What is a city? In his classic book, The City in History, Lewis Mumford tells us that the city is primarily a space of culture, society, and civilization. Before the invention of the original cities humanity was a nomadic species that lived to survive and survived to live. It was only upon the invention of the first cities that humans settled down, formed cities, became domesticated or civilized beings, and invented culture, where culture means the ability to represent what matters in life in order to better understand human existence. If this was everything, and the city was simply a space of sociability and civilization, there would be nothing more to say because we would, of course, be living in utopia. As we know, this is not the case.
By the late 19th century and early 20th century what the classical thinkers of the city, from Plato onwards, had always known, had become completely transparent: that the urban project, and the drive to design well ordered human living spaces, was continually plagued by the problem of human nature, what the classical thinkers called passion. In the works of the modern German thinkers of technology, Marx, Weber, Simmel, and Tonnies, the city is a labyrinthine place, an anomic space, where the ancient ideal of civilized living has more or less collapsed into the capitalist desire for accumulation and luxury. It is this theme, the theme of the fragmented city, that carried over into the Chicago School theory of the atomisation of urban space and the rise of the notion of sub-culture. In the works of these American writers, the notion of a unified city was not even idealised, since it was no longer possible to conceive of urban community, in anything but the loosest sense.

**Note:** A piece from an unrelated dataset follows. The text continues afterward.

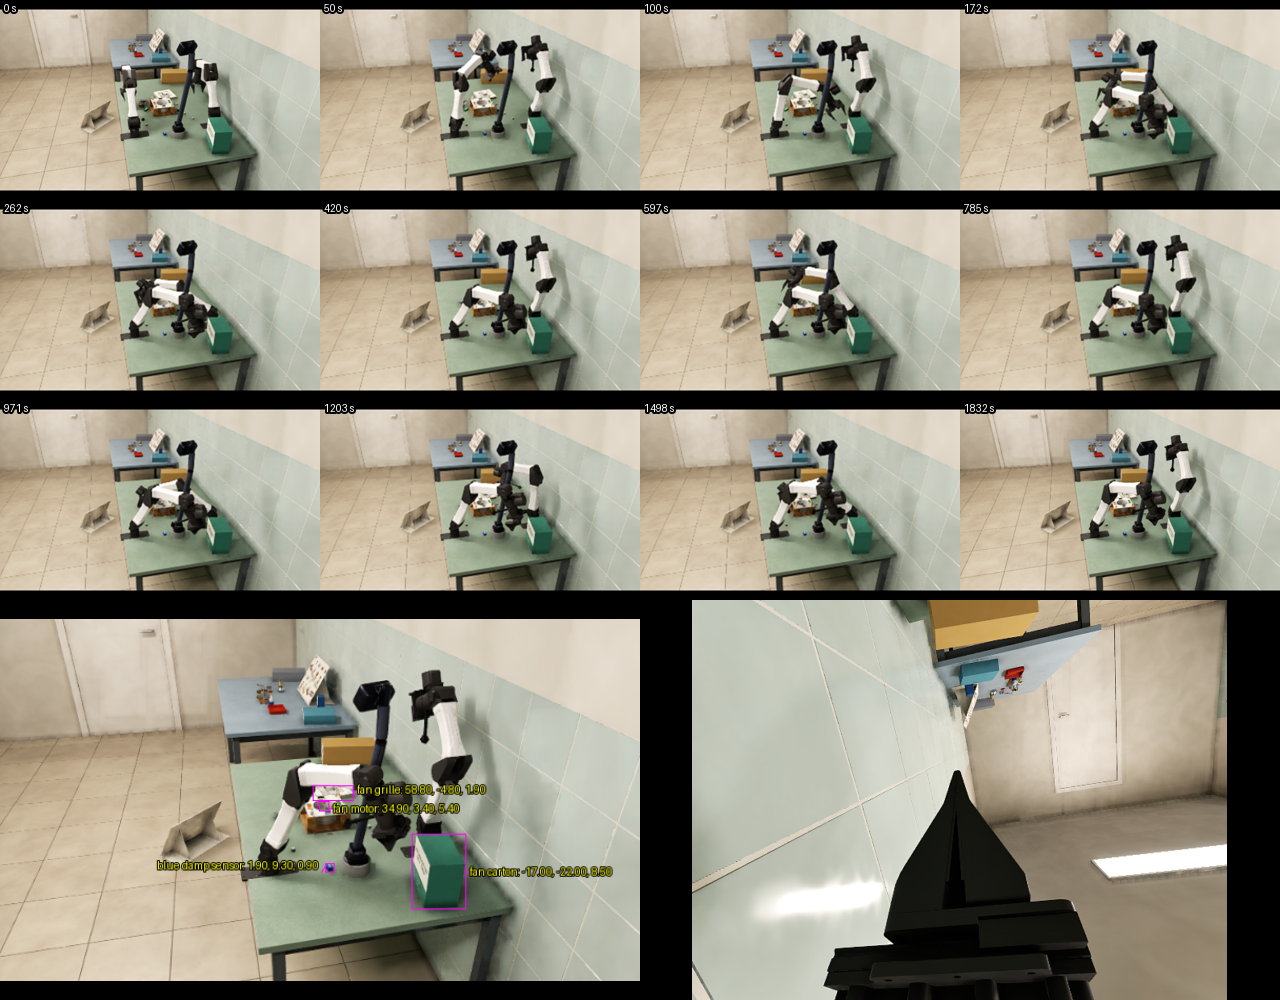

Where the Americans were interested in thinking through the politics of the fragmented city, a desire that was translated into the British cultural studies’ concern for sub-culture, the French writers of situationism, and later post-structuralism and post-modernism, wanted to take advantage of the splintered state of late modern urban space and oppose the technologies of state power through various strategies, such as Debord’s theory of derive or drift. Against the regimes of power Lefebvre conceptualised through the idea of abstract space, the post-modern theorists of space turned to strategies of everyday life forms of resistance. In these theories, expressed in works such as Michel De Certeau’s work on everyday life, the alienated, de-industrialised, landscape of the post-modern city became a battleground between humanity, imagination, and desire, and the post-human forces of technology, administration, and capitalism.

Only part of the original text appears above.